A 75-year-old, not-for-profit organisation
A Member of Business Unity South Africa (BUSA)
Constituted to promote the economic and business interest of South Africa’s chamber organisations and thousands of SMEs in the wider economy.
Stands for sustainable, market-led job creation, inclusive economic growth, transformation and ethical leadership
More than 95% of registered businesses in the world are small in size, employing fewer than 250 people and account for 60%-70% of the entire working population. Not in South Africa, where SMMEs – far fewer than previously believed – provide jobs for only 28%. To create employment for over nine million people without work, policy makers and regulators must support an environment that is conducive to the growth and competitiveness of South Africa’s small and medium enterprises. The SBI commits to the President’s nation-building programme of Thuma Mina and will seek to influence the creation of an enabling environment for the SME segment of the economy, which traverses all sectors.
The SBI exists positively influence the environment for SMEs in South Africa. Small and medium size enterprises create jobs and power economies. We stand for a free-market approach to growing SMEs, creating jobs, and providing ethical leadership. We envision a country where small- and medium-sized businesses are supported by thoughtful, evidence-based policy that limits obstacles to their success and sustainability and the private sector works to eliminate structural obstacles to competition, access to markets and effective entry into supply chains.
SBI advocates for policy makers and big businesses to ‘think small first’. We lobby for government to consider and support the sustainability of SMEs in legislation, regulation and procurement policies. Our campaigns include big businesses where SME-supportive supply chain management and payment terms contribute to a thriving sector.
2019 in review
2019 has been a busy year for SBI. Our core objective remains highlighting issues of concern to SMEs and business chamber members and ensuring they are in the forefront of our nation’s policy debates. The strengthening of our Board of Directors and work by our executive team means we’re starting to see some traction from the advocacy SBI and others who are determined to make small business at the heart of the country’s growth and employment strategy.
Many key policy documents and leaders from all political parties have included concerns we have highlighted via social media and dozens of press releases, op-eds and radio and TV interviews. It’s pleasing to see more than a few proposals and new initiatives aimed at issues like municipal dysfunction, improving the ease of doing business and access to finance.
We held two #SMEIndabas [this should link to the Indaba page] this year with increasingly productive sessions involving the participation of many panellists charged with improving the country’s business environment. In April we provided the only platform for the country’s three largest political parties to debate their manifestos and heard from BUSA President Sipho Pityana, GG Alcock, author of Kasinomic Revolution, and then-parliamentary portfolio committee on small business chair Ruth Bhengu.

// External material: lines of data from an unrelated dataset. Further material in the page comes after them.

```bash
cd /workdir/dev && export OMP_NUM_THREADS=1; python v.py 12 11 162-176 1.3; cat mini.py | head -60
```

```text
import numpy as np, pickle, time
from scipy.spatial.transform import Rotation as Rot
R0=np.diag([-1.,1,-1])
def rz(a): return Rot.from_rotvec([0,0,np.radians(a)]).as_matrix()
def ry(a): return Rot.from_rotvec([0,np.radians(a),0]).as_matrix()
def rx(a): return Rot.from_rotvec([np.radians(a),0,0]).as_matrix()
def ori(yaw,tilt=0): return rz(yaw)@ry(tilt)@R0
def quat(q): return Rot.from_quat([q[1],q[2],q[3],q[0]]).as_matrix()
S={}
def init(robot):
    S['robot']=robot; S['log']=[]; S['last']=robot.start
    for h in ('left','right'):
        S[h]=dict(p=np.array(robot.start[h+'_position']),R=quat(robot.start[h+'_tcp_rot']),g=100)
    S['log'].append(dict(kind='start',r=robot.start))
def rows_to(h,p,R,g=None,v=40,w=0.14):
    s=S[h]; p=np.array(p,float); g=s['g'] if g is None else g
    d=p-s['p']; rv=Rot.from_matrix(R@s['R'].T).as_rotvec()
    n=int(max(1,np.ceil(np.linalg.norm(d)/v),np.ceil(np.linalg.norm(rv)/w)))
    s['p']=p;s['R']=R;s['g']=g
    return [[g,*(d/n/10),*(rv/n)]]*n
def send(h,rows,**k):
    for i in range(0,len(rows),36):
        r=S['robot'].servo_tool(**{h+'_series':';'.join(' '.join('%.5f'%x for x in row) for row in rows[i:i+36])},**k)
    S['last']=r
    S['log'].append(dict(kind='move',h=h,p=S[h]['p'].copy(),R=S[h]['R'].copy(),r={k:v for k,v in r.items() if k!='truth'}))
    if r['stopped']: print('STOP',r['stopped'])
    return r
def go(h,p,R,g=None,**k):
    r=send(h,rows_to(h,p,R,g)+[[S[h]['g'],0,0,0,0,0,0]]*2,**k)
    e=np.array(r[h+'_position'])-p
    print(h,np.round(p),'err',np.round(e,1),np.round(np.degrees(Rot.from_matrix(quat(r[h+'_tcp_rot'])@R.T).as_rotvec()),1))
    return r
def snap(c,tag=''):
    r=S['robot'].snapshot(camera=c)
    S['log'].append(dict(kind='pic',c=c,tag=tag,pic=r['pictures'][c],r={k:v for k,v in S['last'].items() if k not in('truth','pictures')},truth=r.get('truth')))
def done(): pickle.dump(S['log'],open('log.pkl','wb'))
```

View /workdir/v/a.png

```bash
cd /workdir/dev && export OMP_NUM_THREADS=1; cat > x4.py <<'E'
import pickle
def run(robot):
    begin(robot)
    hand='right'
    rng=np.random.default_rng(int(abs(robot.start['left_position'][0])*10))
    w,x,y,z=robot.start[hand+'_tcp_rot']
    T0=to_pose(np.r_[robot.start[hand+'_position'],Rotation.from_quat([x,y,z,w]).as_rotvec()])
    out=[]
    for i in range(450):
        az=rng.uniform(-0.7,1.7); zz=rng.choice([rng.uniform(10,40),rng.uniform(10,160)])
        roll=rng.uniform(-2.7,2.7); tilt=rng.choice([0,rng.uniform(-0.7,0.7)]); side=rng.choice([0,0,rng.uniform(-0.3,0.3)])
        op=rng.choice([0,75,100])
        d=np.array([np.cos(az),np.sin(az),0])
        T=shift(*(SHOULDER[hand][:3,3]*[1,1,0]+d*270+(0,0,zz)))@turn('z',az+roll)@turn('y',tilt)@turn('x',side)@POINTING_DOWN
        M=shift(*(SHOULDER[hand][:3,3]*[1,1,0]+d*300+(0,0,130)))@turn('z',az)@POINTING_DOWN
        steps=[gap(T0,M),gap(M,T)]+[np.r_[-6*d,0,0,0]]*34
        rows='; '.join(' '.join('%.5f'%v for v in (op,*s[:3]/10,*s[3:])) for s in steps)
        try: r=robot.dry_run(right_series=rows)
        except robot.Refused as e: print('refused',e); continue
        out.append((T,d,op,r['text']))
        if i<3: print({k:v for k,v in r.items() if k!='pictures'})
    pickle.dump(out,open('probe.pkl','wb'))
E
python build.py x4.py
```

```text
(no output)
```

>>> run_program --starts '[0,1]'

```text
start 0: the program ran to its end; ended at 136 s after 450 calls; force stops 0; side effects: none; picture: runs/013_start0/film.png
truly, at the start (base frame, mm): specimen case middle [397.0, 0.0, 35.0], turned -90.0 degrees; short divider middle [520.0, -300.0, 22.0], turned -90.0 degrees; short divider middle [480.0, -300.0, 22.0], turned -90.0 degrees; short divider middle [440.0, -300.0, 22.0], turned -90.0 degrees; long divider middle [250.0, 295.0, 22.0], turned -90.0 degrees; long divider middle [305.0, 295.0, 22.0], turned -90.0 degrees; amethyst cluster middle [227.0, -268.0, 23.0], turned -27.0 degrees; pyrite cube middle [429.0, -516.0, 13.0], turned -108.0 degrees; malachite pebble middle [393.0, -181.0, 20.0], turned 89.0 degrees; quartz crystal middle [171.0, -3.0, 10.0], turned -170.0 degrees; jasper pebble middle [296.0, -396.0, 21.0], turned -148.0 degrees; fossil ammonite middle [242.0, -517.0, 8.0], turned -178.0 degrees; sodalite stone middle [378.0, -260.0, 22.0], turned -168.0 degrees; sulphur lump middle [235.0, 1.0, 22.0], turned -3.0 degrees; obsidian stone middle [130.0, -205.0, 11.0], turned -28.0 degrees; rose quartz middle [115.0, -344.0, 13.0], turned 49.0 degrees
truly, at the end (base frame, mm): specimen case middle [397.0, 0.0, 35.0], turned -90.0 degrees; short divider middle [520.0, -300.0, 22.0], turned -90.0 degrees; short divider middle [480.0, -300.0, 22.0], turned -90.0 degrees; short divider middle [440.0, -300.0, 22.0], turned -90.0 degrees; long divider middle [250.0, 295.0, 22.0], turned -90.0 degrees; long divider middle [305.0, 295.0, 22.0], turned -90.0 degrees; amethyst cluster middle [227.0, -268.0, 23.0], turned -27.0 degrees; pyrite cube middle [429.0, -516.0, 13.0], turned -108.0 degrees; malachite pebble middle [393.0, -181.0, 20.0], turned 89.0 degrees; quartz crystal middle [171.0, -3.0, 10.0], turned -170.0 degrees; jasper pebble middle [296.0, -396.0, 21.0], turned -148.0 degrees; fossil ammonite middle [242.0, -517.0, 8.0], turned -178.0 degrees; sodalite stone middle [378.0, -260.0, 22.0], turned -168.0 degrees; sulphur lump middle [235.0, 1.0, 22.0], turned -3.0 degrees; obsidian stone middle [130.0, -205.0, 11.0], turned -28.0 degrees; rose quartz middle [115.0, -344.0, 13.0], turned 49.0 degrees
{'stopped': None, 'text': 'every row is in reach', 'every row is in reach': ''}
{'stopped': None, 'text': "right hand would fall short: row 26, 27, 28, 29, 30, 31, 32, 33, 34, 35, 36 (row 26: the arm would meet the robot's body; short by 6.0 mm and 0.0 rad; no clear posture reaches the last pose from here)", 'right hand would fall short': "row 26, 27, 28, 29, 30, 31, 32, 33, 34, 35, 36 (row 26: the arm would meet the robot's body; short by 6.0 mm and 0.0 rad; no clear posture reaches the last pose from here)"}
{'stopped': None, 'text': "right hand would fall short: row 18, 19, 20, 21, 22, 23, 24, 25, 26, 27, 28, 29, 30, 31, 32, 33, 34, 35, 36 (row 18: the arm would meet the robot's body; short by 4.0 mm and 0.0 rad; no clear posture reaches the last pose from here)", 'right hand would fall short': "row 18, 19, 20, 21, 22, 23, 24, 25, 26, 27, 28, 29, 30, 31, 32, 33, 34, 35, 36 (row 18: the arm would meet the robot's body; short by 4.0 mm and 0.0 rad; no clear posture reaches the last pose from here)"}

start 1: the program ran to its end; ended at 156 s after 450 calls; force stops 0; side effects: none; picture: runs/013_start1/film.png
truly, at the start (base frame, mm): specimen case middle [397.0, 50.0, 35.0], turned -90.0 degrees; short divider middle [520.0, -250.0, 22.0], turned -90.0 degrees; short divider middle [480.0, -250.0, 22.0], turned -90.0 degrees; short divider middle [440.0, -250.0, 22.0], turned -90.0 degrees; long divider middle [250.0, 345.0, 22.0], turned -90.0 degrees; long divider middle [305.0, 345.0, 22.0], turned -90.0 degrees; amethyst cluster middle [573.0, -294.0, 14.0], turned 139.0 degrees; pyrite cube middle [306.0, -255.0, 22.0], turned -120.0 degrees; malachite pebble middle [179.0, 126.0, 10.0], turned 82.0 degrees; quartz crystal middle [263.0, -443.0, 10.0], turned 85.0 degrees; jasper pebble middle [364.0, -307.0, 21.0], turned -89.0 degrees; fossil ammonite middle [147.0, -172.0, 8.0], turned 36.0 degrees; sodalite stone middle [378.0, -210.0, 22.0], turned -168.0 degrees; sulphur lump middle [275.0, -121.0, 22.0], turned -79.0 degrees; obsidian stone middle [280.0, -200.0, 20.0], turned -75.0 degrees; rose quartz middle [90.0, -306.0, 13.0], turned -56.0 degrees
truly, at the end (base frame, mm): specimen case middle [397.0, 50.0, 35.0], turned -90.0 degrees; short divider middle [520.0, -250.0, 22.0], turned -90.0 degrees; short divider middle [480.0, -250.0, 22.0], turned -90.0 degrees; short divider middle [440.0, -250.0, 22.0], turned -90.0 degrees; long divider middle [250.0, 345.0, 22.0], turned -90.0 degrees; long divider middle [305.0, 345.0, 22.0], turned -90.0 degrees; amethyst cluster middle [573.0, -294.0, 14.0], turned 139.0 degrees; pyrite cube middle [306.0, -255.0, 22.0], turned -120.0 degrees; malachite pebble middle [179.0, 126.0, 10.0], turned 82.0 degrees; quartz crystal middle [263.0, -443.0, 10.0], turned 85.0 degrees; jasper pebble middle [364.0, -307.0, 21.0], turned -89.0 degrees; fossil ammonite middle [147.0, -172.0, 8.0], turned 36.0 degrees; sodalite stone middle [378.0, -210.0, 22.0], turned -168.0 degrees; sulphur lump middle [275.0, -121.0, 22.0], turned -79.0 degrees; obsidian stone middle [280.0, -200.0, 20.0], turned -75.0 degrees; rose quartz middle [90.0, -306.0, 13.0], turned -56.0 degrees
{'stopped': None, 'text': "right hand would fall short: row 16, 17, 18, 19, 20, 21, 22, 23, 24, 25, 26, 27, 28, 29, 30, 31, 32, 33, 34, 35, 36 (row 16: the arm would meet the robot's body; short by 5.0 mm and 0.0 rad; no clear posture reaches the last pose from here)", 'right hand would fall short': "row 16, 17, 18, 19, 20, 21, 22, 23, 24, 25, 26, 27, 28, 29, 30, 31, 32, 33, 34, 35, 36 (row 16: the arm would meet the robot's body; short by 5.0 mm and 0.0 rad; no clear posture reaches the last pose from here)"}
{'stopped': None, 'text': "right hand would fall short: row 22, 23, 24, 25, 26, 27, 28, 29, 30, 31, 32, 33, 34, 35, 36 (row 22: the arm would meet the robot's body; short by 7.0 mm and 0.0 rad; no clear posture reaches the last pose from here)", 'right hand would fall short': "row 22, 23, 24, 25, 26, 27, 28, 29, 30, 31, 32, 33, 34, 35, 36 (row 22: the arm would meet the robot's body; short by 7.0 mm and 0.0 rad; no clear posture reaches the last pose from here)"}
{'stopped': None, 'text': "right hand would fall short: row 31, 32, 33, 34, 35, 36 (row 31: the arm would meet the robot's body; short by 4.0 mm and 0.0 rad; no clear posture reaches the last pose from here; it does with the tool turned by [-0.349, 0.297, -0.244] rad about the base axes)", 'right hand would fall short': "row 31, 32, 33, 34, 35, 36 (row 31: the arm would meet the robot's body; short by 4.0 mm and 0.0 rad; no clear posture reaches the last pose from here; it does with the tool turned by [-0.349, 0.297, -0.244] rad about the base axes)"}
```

Both Indabas ventured into the territory of municipal dysfunction where we heard from Chamber members, the Township Economic Alliance, SALGA, CoGTA, the SA Cities Network and experts on renewable energy in the face of Eskom’s deteriorating service delivery, Agri SA and the Thulamela Business Forum.
Representatives from SARS, the World Bank’s IFC, Trade and Industry Policy Strategies (TIPS), shareholder activism, and the Western Cape’s highly effective Red Tape Reduction Unit.
The SBI’s chamber membership drive continued and we signed up chambers representing thousands more SMEs who value our Big Voice for Small Business.
The year ahead
In 2020, the SBI will continue to campaign against the late payment of invoices and will build alliances to raise awareness and put pressure on government and business to pay SMEs on time. Our research into international best practice will continue since we believe we do not have to re-invent the wheel to build an environment conducive to starting, running and growing a business.
We will continue to expand the organisation’s membership – and mandate to speak for SMEs – by encouraging the formation of chambers in cities, small towns and particularly townships. Where chambers do not exist, SBI will accept direct membership of SMEs and entrepreneurs and we are exploring linkages with township alliances and business forums. As affiliates of the SBI they can be part of our surveys and focus groups as we develop positions to influence government.
We continue to seek funds to advance SBP’s invaluable and much-needed research, hoping to help with Phase Two of the SME Baseline Study. Funds are required to conduct further data mining, focus groups, a bouquet of surveys, road shows to small towns for community-level consultation and, ultimately, the drafting and dissemination of a new strategic White Paper for government which will advance small business in South Africa. (SBP wrote the first one in 1995).
SBI is also exploring a relationship with the YES for Youth initiative to help place interns as an interim skills development and unemployment alleviation measure.
Early in 2020 we will release a comprehensive manual for new and existing business chambers.